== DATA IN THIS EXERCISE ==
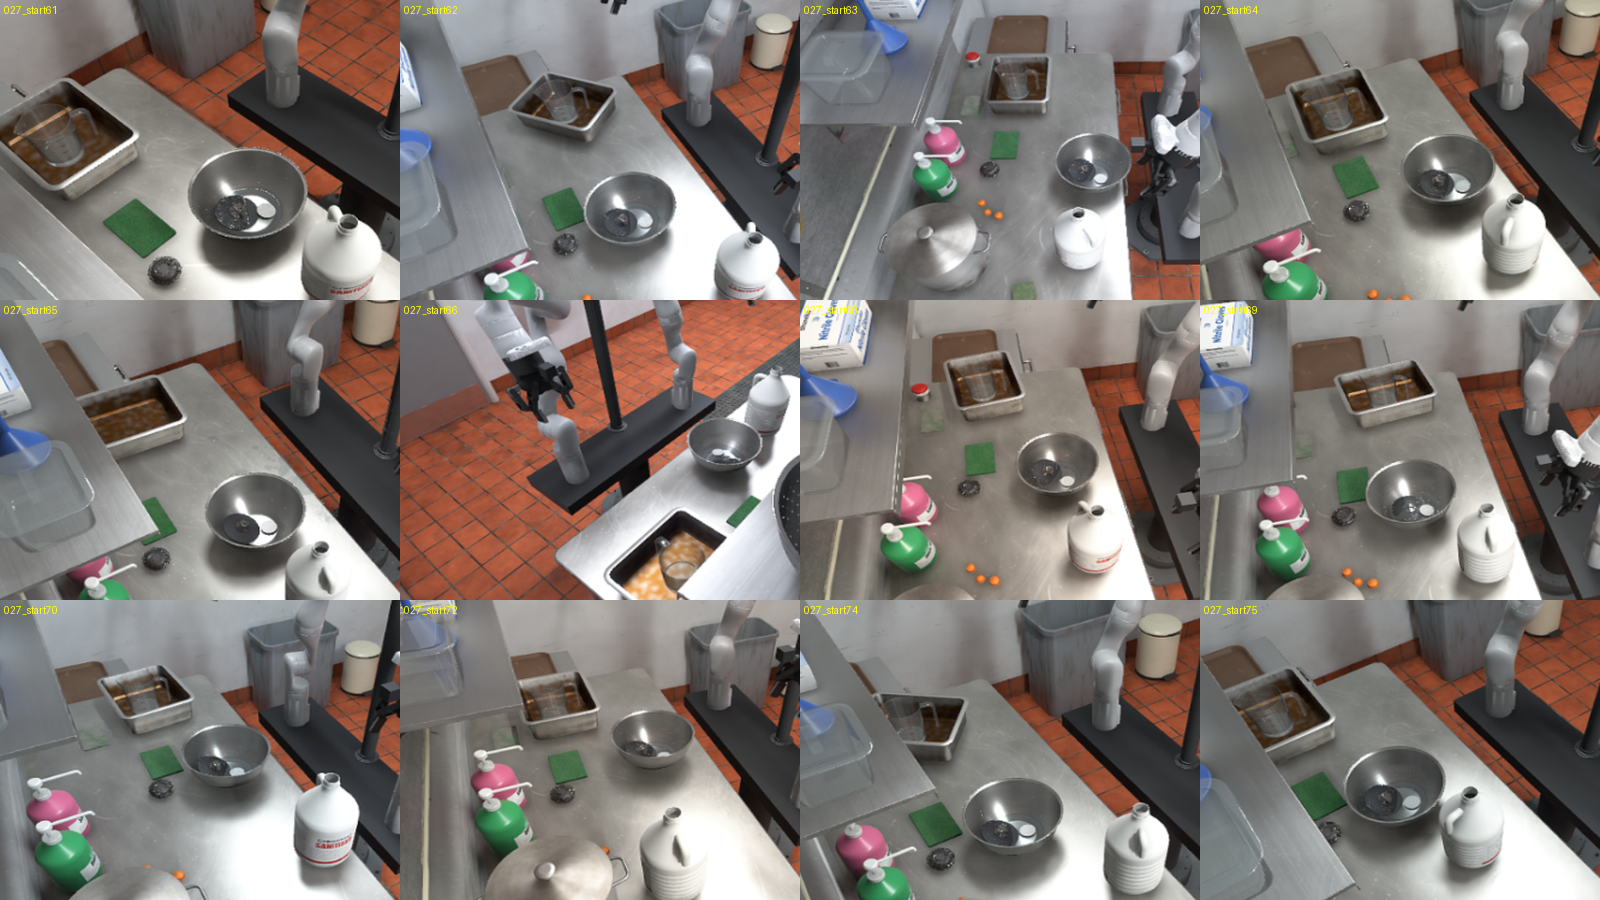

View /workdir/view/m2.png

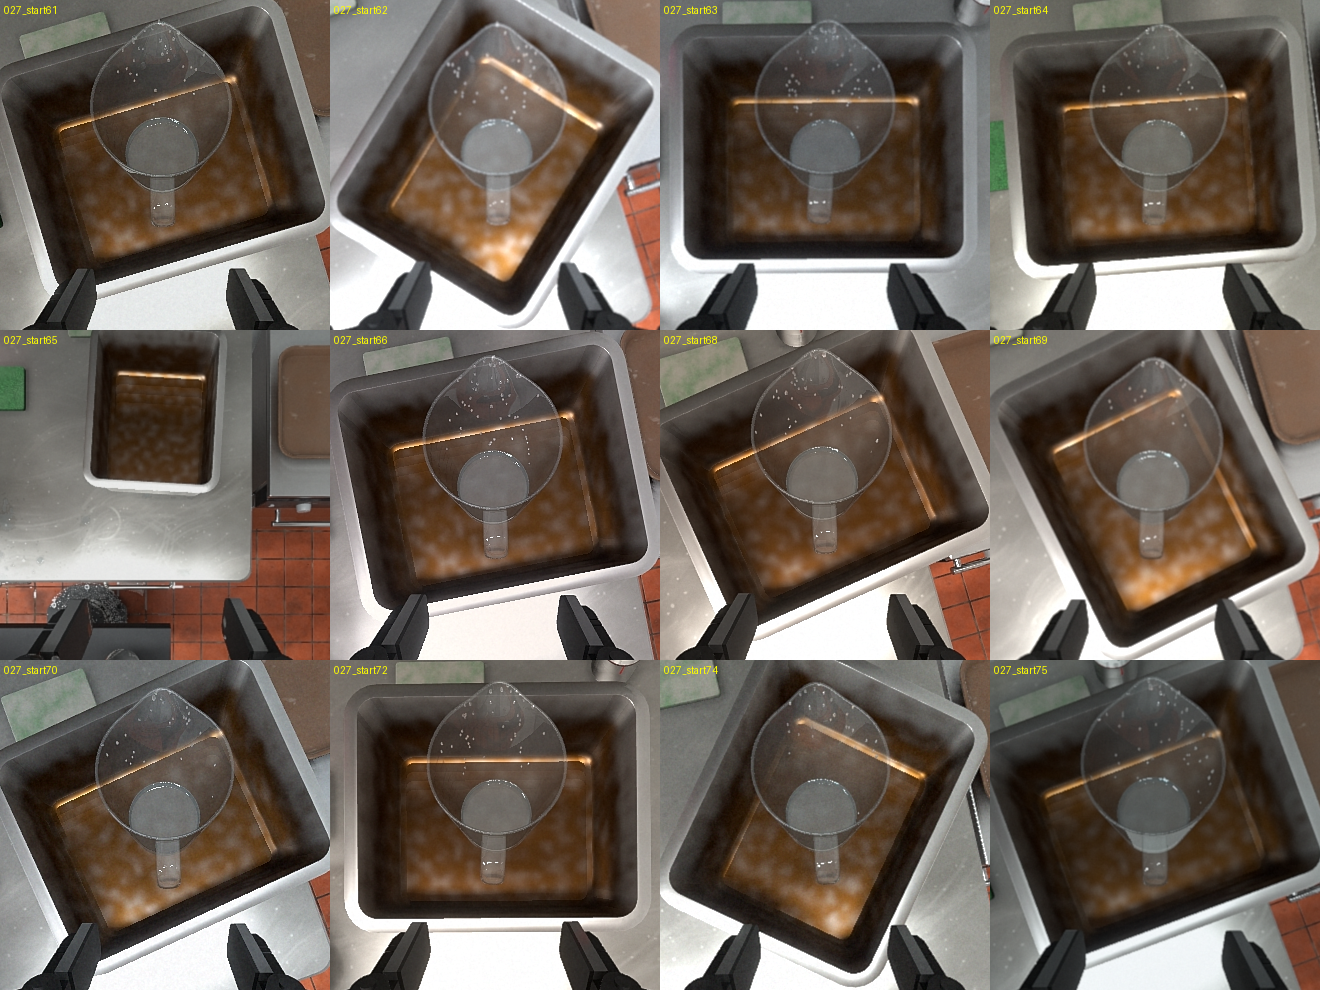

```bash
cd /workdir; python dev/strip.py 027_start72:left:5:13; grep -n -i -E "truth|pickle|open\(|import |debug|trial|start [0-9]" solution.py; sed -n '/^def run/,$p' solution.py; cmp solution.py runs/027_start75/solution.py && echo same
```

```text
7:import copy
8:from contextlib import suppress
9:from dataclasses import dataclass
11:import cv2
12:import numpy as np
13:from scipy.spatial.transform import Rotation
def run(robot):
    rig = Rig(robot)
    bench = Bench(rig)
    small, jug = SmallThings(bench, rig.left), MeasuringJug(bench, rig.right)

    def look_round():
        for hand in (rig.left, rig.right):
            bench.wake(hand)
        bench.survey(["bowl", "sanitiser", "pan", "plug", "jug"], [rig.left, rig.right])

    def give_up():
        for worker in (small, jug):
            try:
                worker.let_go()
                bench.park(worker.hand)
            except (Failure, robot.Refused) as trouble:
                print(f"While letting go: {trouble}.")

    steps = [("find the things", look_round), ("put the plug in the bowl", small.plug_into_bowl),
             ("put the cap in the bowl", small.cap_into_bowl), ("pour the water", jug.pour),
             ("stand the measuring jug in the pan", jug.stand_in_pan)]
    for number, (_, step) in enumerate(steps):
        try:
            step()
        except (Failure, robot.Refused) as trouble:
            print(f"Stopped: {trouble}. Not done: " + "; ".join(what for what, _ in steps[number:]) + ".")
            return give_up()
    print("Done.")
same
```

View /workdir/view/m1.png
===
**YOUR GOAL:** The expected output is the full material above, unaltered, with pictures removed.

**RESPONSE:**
View /workdir/view/m2.png


```bash
cd /workdir; python dev/strip.py 027_start72:left:5:13; grep -n -i -E "truth|pickle|open\(|import |debug|trial|start [0-9]" solution.py; sed -n '/^def run/,$p' solution.py; cmp solution.py runs/027_start75/solution.py && echo same
```

```text
7:import copy
8:from contextlib import suppress
9:from dataclasses import dataclass
11:import cv2
12:import numpy as np
13:from scipy.spatial.transform import Rotation
def run(robot):
    rig = Rig(robot)
    bench = Bench(rig)
    small, jug = SmallThings(bench, rig.left), MeasuringJug(bench, rig.right)

    def look_round():
        for hand in (rig.left, rig.right):
            bench.wake(hand)
        bench.survey(["bowl", "sanitiser", "pan", "plug", "jug"], [rig.left, rig.right])

    def give_up():
        for worker in (small, jug):
            try:
                worker.let_go()
                bench.park(worker.hand)
            except (Failure, robot.Refused) as trouble:
                print(f"While letting go: {trouble}.")

    steps = [("find the things", look_round), ("put the plug in the bowl", small.plug_into_bowl),
             ("put the cap in the bowl", small.cap_into_bowl), ("pour the water", jug.pour),
             ("stand the measuring jug in the pan", jug.stand_in_pan)]
    for number, (_, step) in enumerate(steps):
        try:
            step()
        except (Failure, robot.Refused) as trouble:
            print(f"Stopped: {trouble}. Not done: " + "; ".join(what for what, _ in steps[number:]) + ".")
            return give_up()
    print("Done.")
same
```

View /workdir/view/m1.png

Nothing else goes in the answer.